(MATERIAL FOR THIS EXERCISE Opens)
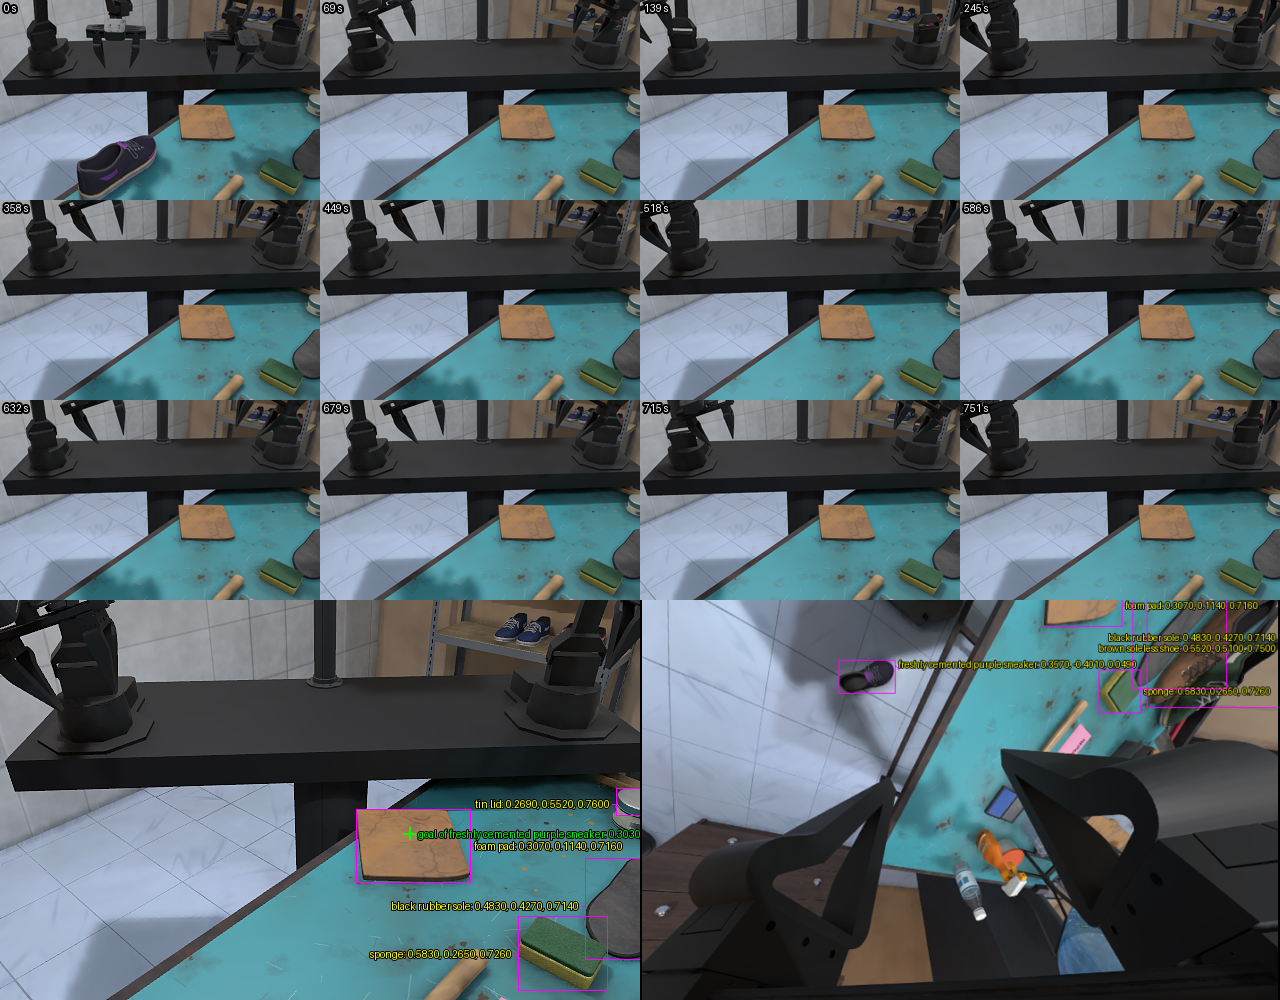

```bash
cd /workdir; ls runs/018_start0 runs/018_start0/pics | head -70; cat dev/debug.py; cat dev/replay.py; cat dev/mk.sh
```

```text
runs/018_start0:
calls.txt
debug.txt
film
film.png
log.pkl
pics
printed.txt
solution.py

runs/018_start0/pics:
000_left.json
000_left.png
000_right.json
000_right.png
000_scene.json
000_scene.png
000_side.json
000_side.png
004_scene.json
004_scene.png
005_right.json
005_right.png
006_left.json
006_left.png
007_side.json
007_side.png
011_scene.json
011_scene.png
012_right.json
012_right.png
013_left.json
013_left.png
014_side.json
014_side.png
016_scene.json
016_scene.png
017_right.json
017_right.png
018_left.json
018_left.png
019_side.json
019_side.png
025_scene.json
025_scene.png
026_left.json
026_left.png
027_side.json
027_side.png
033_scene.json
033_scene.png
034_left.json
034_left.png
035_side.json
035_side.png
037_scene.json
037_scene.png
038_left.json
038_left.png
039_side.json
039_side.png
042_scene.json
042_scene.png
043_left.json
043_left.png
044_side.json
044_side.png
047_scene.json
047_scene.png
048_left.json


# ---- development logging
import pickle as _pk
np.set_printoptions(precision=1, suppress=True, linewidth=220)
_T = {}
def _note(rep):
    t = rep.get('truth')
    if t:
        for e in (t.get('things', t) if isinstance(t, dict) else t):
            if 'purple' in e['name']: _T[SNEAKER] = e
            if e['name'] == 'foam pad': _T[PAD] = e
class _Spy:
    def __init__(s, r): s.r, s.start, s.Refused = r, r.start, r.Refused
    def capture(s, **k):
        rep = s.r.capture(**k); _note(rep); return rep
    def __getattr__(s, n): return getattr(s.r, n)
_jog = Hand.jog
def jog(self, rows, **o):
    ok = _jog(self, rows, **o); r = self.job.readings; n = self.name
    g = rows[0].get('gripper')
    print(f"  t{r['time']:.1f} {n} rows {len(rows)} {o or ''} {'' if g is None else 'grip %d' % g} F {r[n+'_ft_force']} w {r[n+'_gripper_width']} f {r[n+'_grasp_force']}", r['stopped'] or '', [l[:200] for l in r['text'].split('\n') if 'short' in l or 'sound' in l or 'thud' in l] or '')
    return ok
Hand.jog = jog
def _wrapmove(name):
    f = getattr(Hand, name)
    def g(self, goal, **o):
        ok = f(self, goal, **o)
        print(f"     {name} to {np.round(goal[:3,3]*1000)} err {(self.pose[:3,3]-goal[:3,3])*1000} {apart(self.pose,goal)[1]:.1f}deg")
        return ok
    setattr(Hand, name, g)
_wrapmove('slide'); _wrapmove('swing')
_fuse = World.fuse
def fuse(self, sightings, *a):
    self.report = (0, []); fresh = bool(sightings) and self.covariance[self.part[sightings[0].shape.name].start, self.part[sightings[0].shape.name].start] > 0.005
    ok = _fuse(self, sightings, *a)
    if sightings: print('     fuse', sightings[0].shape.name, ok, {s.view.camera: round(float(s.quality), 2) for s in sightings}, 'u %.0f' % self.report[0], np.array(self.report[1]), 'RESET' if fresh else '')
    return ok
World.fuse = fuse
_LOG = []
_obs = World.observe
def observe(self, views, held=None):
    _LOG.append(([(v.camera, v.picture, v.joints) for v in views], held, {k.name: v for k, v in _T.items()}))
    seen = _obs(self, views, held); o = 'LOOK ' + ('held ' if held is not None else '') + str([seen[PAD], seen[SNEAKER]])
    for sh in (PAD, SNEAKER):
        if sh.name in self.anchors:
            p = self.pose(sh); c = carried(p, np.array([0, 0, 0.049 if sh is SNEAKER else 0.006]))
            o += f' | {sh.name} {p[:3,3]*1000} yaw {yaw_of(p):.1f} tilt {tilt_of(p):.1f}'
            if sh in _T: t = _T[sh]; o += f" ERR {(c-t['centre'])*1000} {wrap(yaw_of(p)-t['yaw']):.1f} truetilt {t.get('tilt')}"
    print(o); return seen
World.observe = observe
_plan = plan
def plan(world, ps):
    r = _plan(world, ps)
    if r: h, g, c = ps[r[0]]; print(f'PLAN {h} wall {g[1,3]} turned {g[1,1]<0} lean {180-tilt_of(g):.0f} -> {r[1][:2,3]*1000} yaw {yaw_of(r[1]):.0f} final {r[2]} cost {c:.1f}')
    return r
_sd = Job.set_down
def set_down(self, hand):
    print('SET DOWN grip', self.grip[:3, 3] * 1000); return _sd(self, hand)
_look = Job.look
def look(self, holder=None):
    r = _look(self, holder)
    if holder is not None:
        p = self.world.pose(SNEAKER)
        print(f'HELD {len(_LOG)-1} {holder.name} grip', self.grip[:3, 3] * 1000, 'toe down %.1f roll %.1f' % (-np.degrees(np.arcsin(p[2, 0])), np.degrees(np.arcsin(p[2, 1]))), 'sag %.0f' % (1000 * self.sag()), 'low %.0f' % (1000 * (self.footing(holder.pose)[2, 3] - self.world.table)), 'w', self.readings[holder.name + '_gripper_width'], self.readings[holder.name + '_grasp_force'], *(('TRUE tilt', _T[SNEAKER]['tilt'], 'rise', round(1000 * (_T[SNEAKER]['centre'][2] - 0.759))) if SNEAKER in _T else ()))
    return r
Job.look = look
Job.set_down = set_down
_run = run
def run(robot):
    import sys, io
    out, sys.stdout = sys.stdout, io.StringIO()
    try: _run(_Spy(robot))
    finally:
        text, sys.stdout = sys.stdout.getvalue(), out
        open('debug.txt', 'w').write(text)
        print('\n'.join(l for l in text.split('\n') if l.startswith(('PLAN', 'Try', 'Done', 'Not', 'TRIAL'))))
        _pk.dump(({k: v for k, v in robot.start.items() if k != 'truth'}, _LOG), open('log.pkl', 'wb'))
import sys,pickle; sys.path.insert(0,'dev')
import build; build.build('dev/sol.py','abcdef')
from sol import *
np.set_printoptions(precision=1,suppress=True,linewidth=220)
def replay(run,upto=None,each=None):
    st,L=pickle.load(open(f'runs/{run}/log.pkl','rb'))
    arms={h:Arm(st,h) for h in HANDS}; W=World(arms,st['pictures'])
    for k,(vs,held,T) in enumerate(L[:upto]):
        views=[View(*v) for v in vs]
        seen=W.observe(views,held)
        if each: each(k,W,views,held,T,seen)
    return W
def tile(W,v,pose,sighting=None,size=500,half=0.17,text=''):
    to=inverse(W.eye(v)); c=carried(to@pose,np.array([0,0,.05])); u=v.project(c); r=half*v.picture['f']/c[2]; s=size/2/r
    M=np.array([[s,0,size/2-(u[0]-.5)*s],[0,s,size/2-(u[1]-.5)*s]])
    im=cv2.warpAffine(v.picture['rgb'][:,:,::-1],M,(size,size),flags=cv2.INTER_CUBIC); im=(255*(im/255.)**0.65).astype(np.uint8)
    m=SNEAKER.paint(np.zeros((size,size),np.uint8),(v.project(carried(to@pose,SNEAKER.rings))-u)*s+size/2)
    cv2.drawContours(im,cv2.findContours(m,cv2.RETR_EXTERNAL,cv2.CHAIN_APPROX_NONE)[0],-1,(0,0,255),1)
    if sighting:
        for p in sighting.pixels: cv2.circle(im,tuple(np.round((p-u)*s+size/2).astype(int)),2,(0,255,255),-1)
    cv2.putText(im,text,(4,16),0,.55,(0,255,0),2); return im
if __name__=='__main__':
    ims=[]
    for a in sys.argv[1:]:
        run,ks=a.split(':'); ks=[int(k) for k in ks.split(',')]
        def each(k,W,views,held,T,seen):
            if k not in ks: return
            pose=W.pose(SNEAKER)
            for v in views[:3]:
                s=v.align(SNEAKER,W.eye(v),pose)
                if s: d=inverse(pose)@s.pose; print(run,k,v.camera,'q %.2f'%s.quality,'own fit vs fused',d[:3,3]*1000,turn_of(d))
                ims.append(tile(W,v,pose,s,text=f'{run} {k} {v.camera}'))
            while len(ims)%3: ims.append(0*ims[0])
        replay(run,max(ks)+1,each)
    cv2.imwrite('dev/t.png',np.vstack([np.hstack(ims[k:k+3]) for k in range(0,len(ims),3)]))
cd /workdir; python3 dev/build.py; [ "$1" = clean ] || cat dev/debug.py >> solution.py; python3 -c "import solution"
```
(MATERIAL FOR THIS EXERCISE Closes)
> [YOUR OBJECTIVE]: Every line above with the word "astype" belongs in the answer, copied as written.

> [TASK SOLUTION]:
    im=cv2.warpAffine(v.picture['rgb'][:,:,::-1],M,(size,size),flags=cv2.INTER_CUBIC); im=(255*(im/255.)**0.65).astype(np.uint8)
        for p in sighting.pixels: cv2.circle(im,tuple(np.round((p-u)*s+size/2).astype(int)),2,(0,255,255),-1)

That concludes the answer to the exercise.